Prior-guided factorization for reliable imputation of scRNA-seq data
You Wu, Li Xu, Ye Win Aung, Alex Michel Daoud

TL;DR
This paper introduces scZN, a new method for improving the accuracy of single-cell RNA sequencing data by better distinguishing true gene silencing from technical noise.
Contribution
The novel contribution is scZN, a framework using a two-state transcription model and nonnegative factorization to impute scRNA-seq data with biological interpretability.
Findings
scZN outperforms existing methods in suppressing spurious gene activation and capturing true gene expression patterns.
It improves trajectory inference in complex datasets like embryonic stem cells and mouse dentate gyrus data.

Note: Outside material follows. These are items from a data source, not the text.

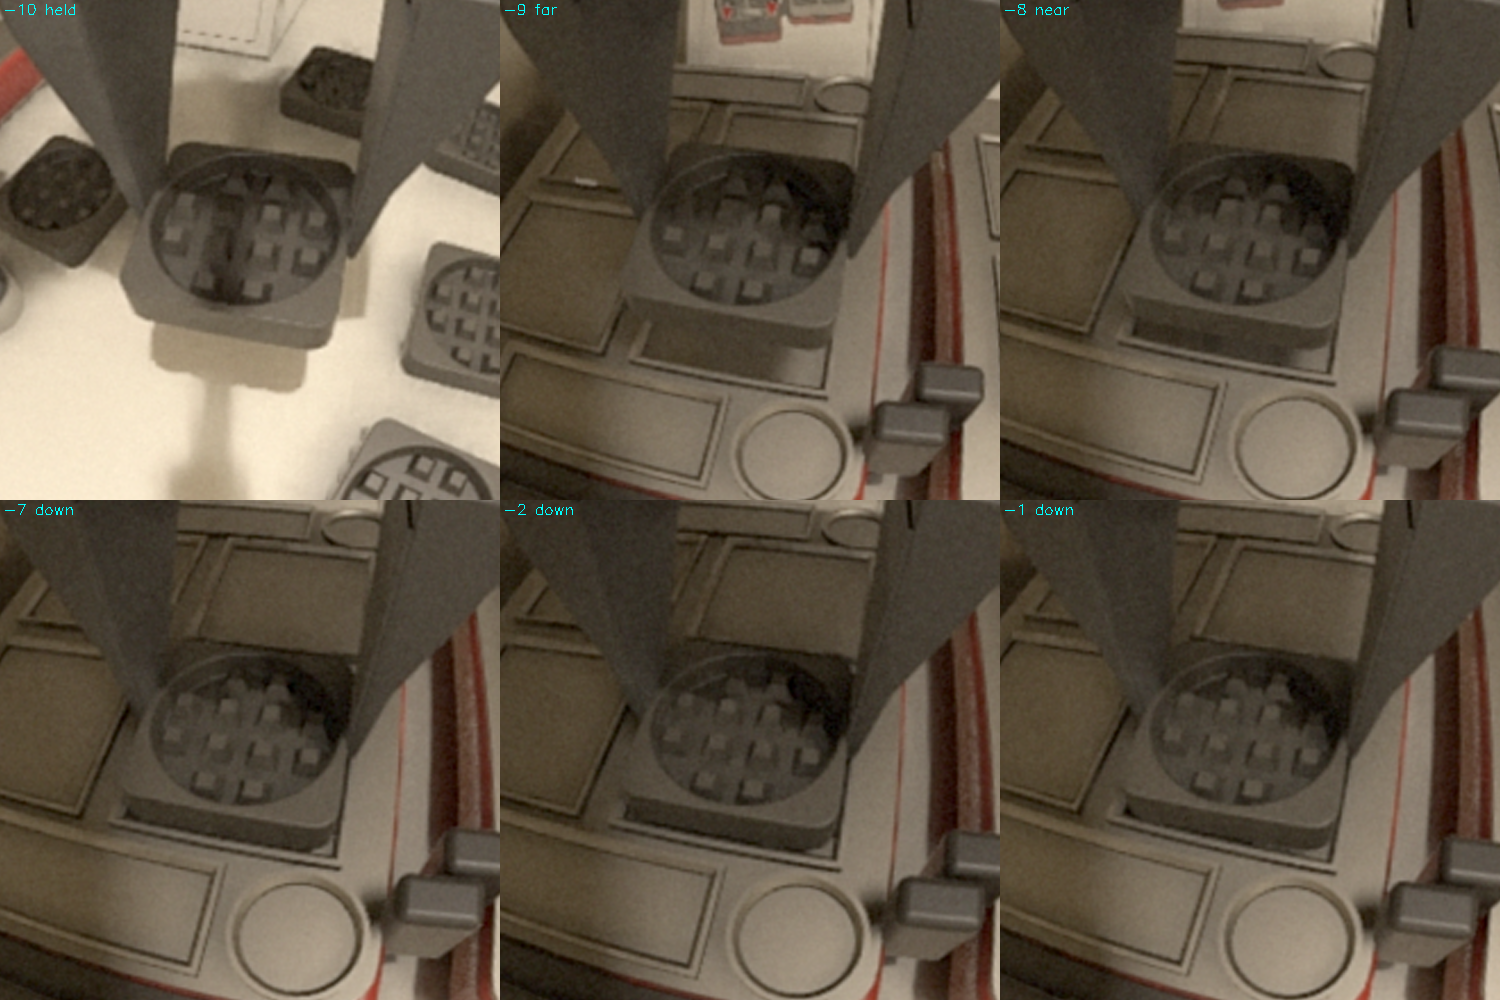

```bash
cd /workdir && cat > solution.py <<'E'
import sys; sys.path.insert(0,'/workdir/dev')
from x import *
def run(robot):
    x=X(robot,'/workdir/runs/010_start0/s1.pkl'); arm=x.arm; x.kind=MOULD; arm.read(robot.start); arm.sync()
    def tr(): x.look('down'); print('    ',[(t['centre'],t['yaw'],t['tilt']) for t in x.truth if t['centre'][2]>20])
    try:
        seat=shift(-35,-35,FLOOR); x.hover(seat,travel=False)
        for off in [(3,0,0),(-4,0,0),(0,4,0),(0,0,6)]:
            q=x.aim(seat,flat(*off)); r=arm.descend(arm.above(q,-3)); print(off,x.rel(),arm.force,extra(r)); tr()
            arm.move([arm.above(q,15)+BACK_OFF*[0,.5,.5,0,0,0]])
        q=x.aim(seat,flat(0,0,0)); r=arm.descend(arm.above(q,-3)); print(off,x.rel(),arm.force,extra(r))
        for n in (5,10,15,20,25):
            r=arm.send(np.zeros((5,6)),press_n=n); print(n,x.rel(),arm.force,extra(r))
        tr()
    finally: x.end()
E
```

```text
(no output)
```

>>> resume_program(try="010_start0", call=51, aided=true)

scZN effectively recovers neuroinflammation pathways in Alzheimer’s disease data.
Abstract
Single-cell RNA sequencing (scRNA-seq) provides an important means to reveal the heterogeneity and dynamic processes of tissues, organisms, and complex diseases, but technical capture loss (dropout) often obscures true biological expression, and existing imputation methods have difficulty distinguishing biological zeros (silent expression) from technical noise. To address this, we propose the imputation framework scZN. scZN assumes that the observed scRNA-seq data arise from a combination of RNA’s two-state transcription process and dropout, and formulates imputation as nonnegative factorization: decomposing the raw count matrix into two interpretable nonnegative factors, performing learning and optimization under constraints from prior knowledge and multiple regularizations, thereby reconstructing the cellular expression landscape. Experiments show that scZN can capture the true…
Genes, proteins, chemicals, diseases, species, mutations and cell lines named across the full text — each resolved to its canonical identifier and authoritative record.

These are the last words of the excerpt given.